Landmark voucher law could be derailed

By John Maginnis

In what may have been the apex of Gov. Bobby Jindal’s power and influence over the Legislature, his team pressed non-stop to push through a far-reaching package of education bills in the first three weeks of this year’s session, which is considered warp speed at the Capitol.

The centerpiece of those laws, establishing a statewide voucher program by which over 5,000 public school students are having their tuition paid to attend private and church schools, faces challenges in state and federal courts. A ruling handed down this week does not bode well for Jindal’s new order for education, while it might also change the course of schooling, again, for many of those 5,000 children.

Trial is scheduled to start on Wednesday in state district court in Baton Rouge on a lawsuit brought by two major teacher unions and 43 local school boards, who are challenging the constitutionality of how the vouchers are funded and how the law was passed.

But earlier this week, the voucher law was dealt a heavy blow when a federal judge ruled that it, along with a law revamping teacher tenure, conflicts with his school desegregation order in Tangipahoa Parish. While his ruling only affects one parish, dozens of other school districts under desegregation orders in Louisiana could be their way to federal court soon to raise the same point.

There are multiple issues in both suits, but central to both are the school boards’ claims that the state is illegally diverting local tax dollars, dedicated to public schools, to pay to send students to private schools. The suit in state court claims that practice violates the state constitution. In the Tangipahoa case in federal court, the school board argues that using local funds for vouchers makes it impossible for it to comply with the judge’s order mandating new school construction and magnet school programs.

In both cases, the state’s response is pretty simple: there are no local funds in vouchers.

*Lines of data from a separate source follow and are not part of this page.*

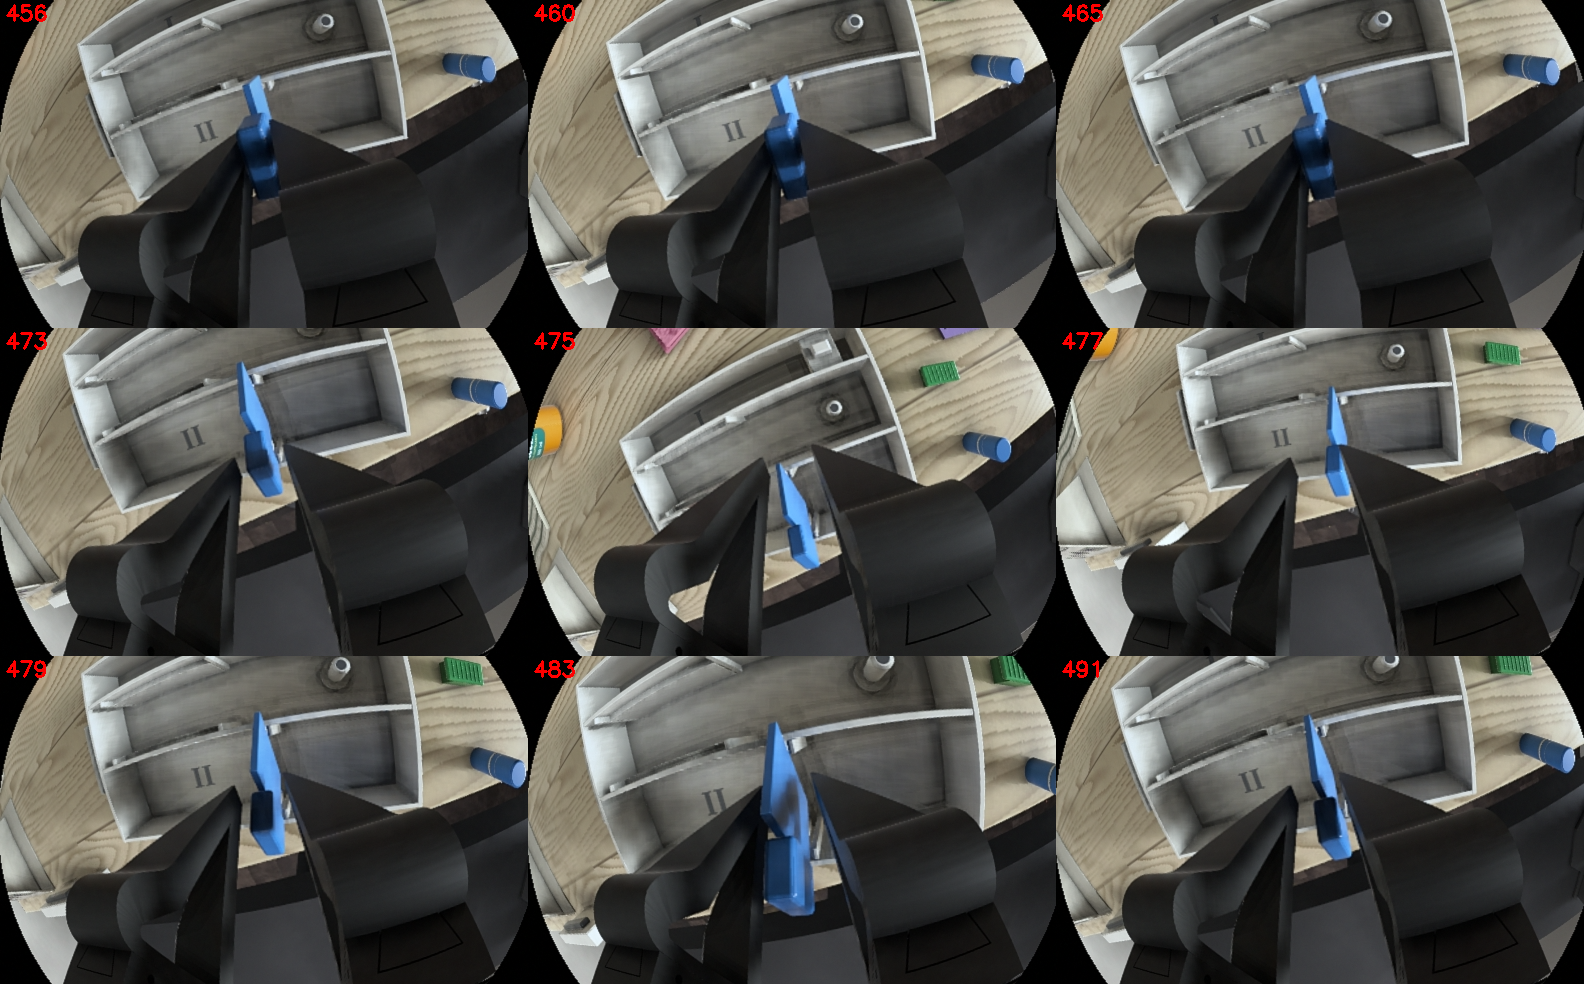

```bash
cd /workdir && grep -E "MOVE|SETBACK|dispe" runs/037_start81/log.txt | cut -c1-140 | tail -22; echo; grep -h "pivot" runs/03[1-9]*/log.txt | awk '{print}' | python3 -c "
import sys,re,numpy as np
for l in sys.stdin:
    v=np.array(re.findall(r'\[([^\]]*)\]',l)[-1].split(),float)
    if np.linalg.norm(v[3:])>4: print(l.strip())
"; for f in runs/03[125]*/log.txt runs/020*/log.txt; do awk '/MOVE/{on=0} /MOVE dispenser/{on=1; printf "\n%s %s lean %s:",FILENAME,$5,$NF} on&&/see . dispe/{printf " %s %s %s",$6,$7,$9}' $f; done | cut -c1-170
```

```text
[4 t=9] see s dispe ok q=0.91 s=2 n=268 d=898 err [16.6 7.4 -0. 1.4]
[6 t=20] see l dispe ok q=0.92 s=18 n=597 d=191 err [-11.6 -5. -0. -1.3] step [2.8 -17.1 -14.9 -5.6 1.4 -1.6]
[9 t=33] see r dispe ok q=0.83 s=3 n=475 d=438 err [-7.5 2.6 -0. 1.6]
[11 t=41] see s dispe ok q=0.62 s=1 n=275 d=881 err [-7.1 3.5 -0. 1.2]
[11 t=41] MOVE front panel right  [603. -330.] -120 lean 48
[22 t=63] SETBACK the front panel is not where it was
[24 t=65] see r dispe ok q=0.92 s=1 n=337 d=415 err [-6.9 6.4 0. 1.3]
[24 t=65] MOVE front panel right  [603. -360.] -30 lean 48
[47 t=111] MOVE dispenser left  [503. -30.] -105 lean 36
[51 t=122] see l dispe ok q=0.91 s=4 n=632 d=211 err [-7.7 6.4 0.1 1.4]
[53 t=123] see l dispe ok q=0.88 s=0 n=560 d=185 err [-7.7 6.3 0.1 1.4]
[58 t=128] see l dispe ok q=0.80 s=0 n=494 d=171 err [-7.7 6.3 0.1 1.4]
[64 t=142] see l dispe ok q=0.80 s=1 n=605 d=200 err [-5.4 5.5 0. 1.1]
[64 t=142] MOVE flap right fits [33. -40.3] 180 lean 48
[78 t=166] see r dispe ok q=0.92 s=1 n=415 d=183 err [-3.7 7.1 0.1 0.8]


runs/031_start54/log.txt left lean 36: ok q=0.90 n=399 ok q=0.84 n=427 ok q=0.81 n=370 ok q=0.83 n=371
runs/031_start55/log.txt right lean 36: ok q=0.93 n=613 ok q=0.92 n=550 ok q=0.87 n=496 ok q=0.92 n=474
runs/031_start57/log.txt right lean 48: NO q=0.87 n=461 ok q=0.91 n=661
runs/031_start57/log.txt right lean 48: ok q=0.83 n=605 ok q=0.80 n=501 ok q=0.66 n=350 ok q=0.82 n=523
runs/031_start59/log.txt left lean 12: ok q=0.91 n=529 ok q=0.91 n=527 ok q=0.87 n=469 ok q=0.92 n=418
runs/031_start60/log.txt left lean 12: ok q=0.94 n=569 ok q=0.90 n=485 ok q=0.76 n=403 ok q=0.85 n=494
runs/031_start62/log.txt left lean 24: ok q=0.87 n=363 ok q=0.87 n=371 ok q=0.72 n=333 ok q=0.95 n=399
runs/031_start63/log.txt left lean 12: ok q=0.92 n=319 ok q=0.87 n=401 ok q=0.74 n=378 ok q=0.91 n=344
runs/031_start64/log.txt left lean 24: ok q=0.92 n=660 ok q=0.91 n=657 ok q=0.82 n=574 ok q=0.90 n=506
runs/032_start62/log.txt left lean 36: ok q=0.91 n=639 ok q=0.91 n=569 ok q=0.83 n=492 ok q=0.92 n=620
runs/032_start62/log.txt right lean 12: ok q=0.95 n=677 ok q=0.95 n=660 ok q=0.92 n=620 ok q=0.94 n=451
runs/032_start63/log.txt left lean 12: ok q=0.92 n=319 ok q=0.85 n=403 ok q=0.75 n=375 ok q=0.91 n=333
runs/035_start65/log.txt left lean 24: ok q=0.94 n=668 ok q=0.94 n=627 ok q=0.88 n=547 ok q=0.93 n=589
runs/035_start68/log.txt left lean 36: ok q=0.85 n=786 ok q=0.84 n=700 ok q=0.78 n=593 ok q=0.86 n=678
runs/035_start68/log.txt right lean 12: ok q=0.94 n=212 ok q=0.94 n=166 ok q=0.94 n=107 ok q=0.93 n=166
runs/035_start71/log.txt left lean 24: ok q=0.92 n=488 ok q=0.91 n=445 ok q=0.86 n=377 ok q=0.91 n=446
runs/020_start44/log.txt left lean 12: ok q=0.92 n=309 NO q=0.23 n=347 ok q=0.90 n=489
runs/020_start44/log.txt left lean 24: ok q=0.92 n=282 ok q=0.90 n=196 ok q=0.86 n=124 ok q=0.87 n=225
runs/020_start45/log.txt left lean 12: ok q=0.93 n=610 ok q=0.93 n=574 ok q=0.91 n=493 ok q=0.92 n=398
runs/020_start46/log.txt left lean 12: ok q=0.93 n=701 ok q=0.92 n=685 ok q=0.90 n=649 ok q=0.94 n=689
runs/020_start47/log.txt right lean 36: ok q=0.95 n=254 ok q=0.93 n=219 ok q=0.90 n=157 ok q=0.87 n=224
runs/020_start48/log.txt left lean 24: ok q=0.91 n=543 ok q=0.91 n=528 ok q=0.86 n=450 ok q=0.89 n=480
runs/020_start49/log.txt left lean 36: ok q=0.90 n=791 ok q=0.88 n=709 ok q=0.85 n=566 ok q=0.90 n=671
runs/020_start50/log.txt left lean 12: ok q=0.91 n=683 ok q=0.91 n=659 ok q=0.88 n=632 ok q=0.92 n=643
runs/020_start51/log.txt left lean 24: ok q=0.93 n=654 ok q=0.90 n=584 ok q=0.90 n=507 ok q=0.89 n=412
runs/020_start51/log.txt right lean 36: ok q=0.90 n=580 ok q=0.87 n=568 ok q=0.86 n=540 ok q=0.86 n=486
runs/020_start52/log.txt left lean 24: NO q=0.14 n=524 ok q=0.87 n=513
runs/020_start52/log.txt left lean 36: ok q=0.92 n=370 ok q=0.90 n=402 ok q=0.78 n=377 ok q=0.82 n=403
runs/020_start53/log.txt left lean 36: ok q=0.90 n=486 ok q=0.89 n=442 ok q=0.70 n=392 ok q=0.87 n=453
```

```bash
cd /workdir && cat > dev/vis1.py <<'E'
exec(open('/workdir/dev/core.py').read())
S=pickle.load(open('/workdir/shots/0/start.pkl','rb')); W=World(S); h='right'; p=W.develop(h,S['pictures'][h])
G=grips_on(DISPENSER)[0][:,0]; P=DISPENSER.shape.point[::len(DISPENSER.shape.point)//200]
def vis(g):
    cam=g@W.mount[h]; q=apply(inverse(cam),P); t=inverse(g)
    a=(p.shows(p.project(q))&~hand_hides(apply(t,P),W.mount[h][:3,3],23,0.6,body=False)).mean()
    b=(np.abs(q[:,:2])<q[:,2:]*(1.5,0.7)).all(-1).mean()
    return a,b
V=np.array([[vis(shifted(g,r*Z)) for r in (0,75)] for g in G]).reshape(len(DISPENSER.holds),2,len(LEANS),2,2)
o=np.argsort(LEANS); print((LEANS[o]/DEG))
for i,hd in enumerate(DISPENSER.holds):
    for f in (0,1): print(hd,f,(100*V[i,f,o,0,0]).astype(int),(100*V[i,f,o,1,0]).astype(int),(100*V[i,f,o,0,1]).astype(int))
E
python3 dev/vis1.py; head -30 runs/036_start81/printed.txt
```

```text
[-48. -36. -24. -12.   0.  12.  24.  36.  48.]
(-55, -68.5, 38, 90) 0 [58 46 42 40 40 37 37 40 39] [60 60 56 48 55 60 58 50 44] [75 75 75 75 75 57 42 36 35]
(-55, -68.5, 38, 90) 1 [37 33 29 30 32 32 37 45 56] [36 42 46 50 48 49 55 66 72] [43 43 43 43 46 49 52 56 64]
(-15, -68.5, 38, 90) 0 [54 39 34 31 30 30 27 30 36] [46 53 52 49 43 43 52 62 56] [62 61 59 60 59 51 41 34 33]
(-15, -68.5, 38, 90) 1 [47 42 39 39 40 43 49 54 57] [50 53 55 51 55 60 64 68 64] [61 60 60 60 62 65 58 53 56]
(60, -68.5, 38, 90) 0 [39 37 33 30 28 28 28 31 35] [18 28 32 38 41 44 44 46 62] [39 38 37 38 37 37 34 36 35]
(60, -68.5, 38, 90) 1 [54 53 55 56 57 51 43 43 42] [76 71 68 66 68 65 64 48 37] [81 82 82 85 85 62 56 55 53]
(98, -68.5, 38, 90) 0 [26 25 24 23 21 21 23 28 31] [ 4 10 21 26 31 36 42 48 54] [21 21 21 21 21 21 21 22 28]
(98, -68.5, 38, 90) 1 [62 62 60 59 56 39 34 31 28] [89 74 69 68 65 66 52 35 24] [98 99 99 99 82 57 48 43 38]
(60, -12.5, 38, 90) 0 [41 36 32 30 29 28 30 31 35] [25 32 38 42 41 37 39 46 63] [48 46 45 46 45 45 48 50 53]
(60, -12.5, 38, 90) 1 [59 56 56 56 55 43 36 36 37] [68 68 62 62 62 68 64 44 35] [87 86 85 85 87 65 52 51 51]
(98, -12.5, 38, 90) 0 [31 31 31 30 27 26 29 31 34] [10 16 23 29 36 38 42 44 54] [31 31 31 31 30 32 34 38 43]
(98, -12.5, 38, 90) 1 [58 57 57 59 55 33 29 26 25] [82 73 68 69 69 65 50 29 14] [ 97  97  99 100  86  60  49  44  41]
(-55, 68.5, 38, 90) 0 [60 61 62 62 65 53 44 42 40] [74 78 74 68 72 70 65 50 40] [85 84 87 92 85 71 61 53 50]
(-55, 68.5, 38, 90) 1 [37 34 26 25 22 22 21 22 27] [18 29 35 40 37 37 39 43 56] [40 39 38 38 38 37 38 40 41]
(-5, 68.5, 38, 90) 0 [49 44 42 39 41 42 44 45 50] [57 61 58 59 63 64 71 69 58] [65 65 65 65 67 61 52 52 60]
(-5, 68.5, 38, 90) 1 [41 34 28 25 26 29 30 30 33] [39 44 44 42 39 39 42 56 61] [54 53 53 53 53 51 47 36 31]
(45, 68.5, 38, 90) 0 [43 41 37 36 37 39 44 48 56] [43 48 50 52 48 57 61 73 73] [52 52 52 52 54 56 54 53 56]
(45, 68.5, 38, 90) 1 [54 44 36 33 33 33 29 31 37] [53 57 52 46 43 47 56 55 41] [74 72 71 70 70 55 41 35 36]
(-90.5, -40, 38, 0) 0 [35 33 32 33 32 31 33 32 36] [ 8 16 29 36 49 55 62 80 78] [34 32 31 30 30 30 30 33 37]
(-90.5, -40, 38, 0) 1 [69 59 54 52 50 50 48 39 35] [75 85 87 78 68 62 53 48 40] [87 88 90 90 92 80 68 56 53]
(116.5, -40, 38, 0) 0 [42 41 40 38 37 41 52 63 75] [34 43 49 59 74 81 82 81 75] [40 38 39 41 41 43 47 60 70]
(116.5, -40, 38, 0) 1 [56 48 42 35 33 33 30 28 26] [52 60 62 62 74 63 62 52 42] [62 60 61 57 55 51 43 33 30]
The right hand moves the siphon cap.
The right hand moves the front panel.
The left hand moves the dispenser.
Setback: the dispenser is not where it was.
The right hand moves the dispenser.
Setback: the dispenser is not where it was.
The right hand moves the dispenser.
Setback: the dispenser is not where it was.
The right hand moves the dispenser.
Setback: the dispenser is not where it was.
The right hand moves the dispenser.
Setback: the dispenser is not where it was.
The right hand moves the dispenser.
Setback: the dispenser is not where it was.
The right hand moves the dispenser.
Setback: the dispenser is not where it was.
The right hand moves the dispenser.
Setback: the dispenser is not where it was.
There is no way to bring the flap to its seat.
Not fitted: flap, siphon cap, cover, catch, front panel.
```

With over $40 million running through the voucher program, it would seem not hard to sort out where the money comes from. Yet that debate has raged from the time the voucher bill was filed.

The Legislature supports public education through the Minimum Foundation Program, which allocates $3.3 billion in state money to the 69 school districts according to a complex formula, based largely on enrollment and the taxable wealth in each district. So the state portion for each district varies according to how much each parish or municipality is capable of raising for its local share.

The Jindal administration realized from the start that to use local tax dollars to finance vouchers would not only raise a constitutional issue but also create a major political obstacle in the Legislature.

So, as the bill was written, the state deducts from what the MFP pays to local districts an amount nearly equal to the state portion and what the districts raise locally. Technically, only state dollars go to vouchers, but the school boards argue that in reality they are being docked for both the state and local portions for each voucher student.

The state’s lawyers did not seem overly concerned with the school boards and teacher unions sued, since, normally, state courts give wide latitude to the will of the Legislature and the governor.

Those concerns heightened, however, when U.S. District Judge Ivan Lemelle ordered the state Department of Education into federal court to show that it was not getting in the way of his desegregation order.

At Monday’s hearing, apparently he did not buy the semantics of the state’s argument that no local money was being used. Instead, the judge agreed with the local school district’s position that the voucher law, however it is worded, results in the school board having less local money to carry out the judge’s order in the 47-year-old desegregation case.

The state, of course, can appeal, but it may soon have to fight on new fronts. Since many of the school boards suing the state also are under desegregation order, they no doubt will go in federal court soon to argue that the voucher and tenure laws interfere with their compliance efforts too, thus threatening to make hash of the governor’s new order for education. Like other governors before him, Jindal may find that his power and control at the Capitol end at the federal courthouse steps.